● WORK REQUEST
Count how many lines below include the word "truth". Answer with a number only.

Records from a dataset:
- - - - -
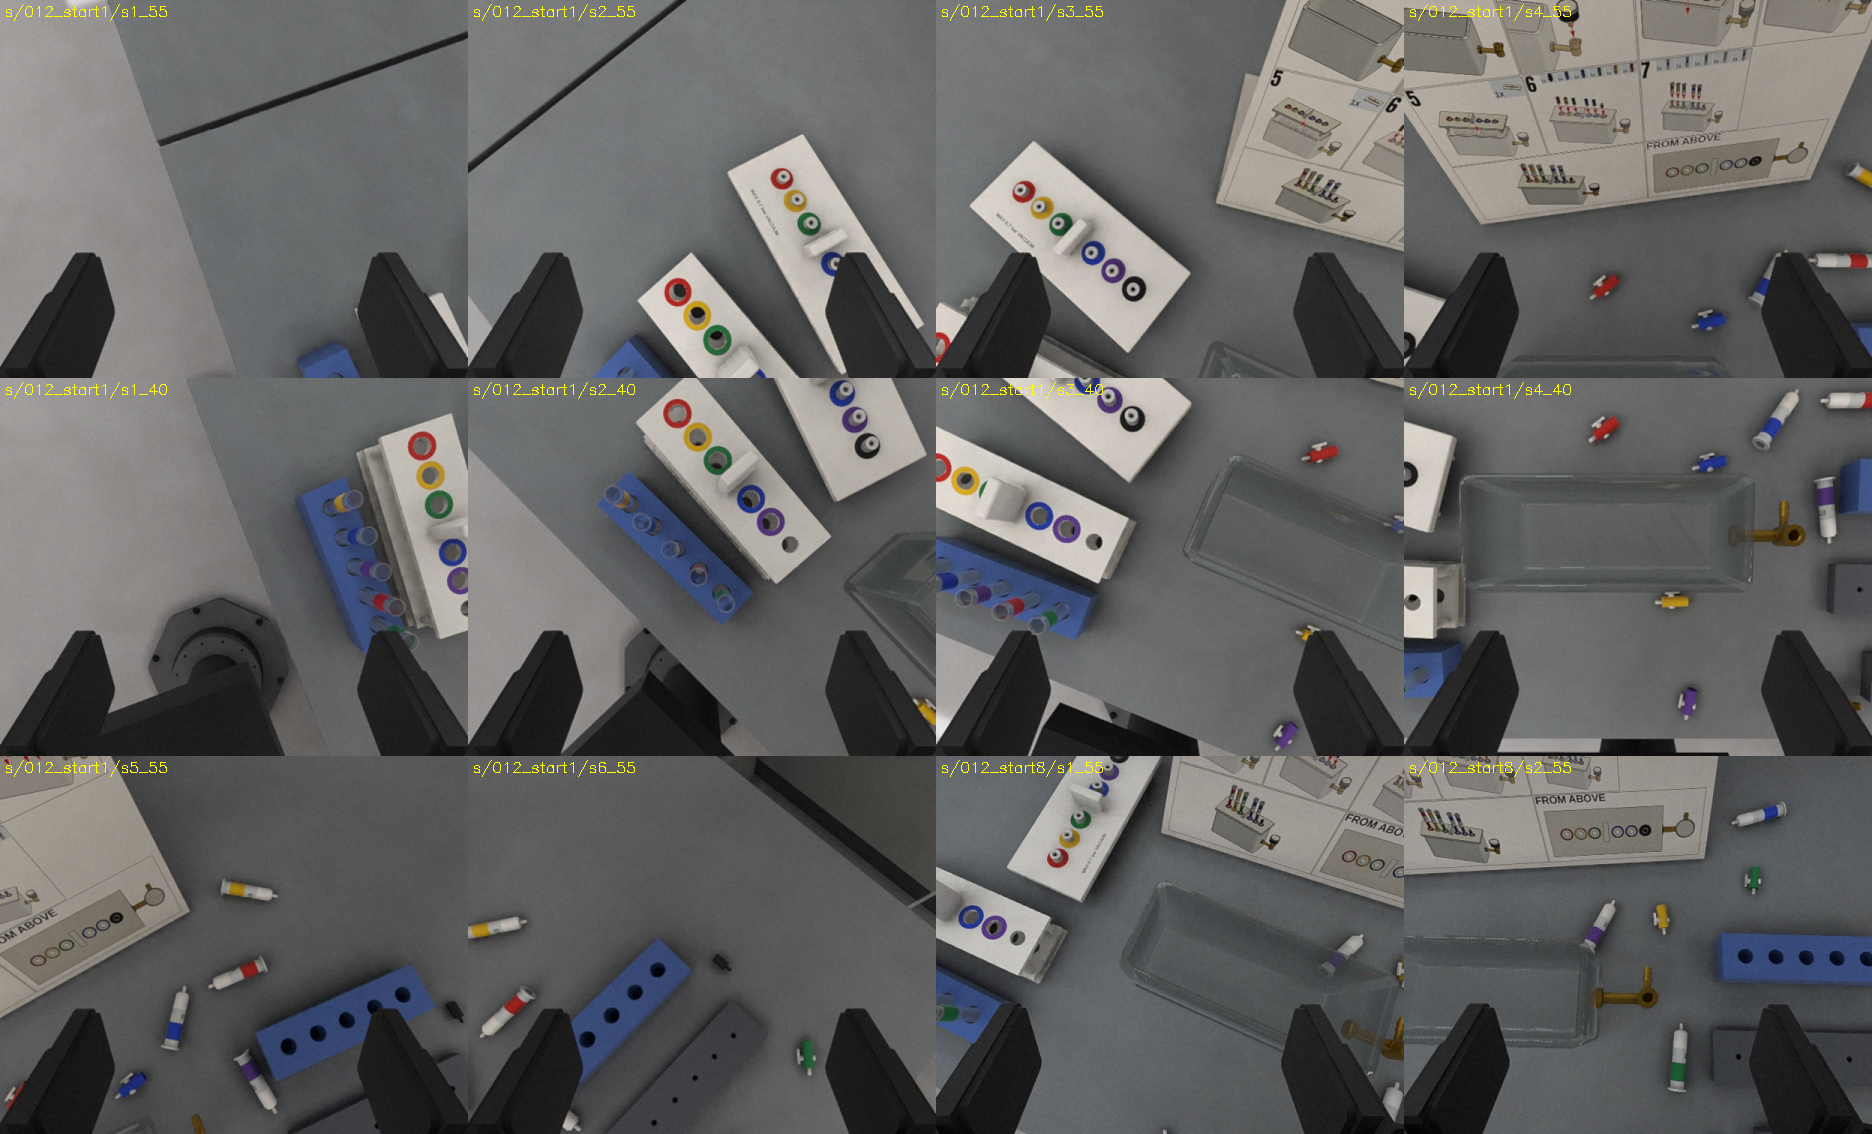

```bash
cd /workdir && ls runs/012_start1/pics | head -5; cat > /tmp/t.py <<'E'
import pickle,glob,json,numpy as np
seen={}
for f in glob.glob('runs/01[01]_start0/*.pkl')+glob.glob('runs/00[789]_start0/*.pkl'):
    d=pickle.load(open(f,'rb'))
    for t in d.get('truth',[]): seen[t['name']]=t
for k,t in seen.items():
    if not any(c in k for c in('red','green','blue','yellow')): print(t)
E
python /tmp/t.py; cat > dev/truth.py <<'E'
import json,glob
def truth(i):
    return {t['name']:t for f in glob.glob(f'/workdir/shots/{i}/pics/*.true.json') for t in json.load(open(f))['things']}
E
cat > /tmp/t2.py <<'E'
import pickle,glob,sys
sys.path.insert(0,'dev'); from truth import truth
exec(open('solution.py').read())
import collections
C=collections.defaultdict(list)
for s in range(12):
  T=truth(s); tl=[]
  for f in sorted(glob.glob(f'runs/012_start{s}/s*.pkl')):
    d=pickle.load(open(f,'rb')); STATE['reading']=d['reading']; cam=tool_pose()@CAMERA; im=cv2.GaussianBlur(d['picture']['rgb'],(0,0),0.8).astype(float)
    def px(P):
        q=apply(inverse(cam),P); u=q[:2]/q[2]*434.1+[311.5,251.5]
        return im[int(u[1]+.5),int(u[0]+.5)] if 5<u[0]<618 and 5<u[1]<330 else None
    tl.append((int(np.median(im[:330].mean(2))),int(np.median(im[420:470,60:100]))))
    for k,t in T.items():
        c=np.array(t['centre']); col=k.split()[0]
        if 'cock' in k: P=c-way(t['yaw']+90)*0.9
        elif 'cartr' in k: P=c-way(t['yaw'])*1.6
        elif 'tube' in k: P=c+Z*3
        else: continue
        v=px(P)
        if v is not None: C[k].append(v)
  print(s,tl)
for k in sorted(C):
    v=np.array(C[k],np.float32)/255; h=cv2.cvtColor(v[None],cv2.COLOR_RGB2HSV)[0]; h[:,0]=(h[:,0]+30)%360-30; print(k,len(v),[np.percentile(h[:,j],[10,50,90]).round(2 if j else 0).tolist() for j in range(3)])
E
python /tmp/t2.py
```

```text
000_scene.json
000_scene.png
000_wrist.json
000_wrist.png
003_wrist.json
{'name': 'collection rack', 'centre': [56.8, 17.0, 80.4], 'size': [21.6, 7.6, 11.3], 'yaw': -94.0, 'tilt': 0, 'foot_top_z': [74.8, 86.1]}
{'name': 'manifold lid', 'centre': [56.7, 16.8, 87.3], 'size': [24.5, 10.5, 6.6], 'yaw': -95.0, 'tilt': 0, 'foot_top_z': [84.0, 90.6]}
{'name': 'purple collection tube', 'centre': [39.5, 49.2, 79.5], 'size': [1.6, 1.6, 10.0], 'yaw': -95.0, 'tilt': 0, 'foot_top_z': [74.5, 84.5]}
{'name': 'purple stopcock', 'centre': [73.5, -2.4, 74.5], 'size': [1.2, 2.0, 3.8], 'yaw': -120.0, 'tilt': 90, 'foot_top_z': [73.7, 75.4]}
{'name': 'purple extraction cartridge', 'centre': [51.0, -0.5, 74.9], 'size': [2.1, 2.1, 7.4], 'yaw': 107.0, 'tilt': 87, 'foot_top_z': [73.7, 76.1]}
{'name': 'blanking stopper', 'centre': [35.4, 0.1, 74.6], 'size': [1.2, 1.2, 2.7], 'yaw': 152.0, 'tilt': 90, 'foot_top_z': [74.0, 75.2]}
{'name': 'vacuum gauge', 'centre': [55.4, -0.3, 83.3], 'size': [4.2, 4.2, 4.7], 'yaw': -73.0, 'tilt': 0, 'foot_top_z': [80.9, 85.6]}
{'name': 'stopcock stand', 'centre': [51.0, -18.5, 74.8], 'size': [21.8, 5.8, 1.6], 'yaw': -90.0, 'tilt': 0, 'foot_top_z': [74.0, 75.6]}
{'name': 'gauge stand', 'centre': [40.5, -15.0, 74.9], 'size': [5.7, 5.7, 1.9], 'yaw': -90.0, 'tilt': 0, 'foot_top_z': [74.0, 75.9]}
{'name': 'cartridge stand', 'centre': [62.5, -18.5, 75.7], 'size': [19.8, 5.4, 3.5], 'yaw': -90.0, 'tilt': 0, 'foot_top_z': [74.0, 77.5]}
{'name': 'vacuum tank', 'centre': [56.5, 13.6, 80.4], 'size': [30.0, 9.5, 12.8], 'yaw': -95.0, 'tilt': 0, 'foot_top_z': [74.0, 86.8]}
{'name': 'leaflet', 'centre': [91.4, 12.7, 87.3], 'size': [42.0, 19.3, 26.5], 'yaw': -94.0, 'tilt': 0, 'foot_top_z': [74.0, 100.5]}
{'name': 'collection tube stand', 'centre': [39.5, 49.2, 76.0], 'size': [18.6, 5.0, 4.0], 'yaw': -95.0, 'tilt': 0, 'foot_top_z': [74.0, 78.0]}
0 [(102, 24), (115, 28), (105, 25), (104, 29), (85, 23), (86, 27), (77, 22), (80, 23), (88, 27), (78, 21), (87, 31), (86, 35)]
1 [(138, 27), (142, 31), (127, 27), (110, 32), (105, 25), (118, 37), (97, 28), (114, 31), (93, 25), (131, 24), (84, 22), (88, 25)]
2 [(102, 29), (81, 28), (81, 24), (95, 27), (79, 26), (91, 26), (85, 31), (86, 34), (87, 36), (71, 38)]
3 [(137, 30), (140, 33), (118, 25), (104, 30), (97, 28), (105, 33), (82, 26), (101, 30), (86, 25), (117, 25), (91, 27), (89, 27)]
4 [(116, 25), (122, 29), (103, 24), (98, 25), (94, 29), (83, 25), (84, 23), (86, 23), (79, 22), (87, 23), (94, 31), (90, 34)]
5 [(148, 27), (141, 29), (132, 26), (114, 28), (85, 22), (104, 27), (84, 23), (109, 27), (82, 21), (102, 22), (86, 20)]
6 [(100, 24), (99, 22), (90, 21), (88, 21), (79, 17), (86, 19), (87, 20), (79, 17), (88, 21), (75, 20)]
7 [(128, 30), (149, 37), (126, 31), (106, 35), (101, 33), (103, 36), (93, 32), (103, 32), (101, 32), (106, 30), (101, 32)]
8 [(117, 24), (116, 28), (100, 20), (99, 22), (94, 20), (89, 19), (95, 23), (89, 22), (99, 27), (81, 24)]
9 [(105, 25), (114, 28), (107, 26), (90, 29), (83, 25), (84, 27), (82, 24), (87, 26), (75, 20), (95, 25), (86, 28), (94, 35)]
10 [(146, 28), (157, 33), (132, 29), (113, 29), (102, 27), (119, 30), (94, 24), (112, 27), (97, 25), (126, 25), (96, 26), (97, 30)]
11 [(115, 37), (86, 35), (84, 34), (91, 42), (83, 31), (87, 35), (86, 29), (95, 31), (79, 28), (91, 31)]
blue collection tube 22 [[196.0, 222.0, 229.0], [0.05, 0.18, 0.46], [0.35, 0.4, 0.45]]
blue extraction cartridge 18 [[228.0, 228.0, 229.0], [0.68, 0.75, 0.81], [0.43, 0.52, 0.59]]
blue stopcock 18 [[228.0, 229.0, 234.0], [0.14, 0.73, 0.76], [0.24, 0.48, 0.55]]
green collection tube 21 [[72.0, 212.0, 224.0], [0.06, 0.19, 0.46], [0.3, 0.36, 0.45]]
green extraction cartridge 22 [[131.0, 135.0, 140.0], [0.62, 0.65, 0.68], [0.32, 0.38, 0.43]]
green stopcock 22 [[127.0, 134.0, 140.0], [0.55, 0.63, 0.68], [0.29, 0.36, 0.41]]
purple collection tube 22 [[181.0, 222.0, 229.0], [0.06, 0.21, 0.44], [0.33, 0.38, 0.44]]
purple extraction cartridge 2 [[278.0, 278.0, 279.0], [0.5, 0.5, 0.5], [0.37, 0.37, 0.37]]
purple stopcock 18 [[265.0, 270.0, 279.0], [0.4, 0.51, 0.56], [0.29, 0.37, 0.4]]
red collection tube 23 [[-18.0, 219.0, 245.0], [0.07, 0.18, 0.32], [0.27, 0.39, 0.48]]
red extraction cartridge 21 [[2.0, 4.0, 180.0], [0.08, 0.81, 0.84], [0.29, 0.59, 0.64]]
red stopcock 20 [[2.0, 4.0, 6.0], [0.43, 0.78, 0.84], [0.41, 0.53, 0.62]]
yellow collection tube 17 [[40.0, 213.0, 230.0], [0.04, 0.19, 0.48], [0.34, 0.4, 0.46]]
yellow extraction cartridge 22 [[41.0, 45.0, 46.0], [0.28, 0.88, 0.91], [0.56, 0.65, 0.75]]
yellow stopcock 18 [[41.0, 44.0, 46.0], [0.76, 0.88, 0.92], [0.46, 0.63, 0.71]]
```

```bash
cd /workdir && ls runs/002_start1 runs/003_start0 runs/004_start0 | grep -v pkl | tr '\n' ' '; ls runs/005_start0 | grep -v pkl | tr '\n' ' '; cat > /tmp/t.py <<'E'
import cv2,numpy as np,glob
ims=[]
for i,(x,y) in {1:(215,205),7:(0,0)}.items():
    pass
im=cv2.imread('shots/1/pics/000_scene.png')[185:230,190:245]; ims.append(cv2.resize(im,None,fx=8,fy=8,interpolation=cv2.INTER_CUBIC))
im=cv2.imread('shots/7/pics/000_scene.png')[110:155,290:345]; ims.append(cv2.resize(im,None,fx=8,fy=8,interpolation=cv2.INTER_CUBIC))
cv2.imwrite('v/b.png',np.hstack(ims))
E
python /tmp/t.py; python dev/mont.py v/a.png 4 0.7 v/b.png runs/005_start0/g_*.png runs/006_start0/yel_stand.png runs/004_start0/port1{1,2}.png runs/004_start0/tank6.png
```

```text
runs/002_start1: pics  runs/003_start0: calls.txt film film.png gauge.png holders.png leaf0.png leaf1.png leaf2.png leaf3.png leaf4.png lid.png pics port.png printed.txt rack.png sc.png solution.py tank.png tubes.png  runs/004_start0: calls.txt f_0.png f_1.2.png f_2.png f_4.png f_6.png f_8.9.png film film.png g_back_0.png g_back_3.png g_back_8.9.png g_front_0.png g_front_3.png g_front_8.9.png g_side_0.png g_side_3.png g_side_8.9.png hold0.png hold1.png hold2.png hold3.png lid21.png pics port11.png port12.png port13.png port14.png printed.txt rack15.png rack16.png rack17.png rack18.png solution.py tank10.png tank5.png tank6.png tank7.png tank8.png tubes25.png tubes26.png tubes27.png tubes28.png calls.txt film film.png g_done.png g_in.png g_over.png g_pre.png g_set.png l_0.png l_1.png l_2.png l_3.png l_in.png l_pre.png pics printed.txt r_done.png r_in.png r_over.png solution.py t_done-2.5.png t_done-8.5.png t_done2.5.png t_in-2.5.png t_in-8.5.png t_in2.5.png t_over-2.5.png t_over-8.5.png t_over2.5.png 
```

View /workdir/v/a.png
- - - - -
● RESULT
5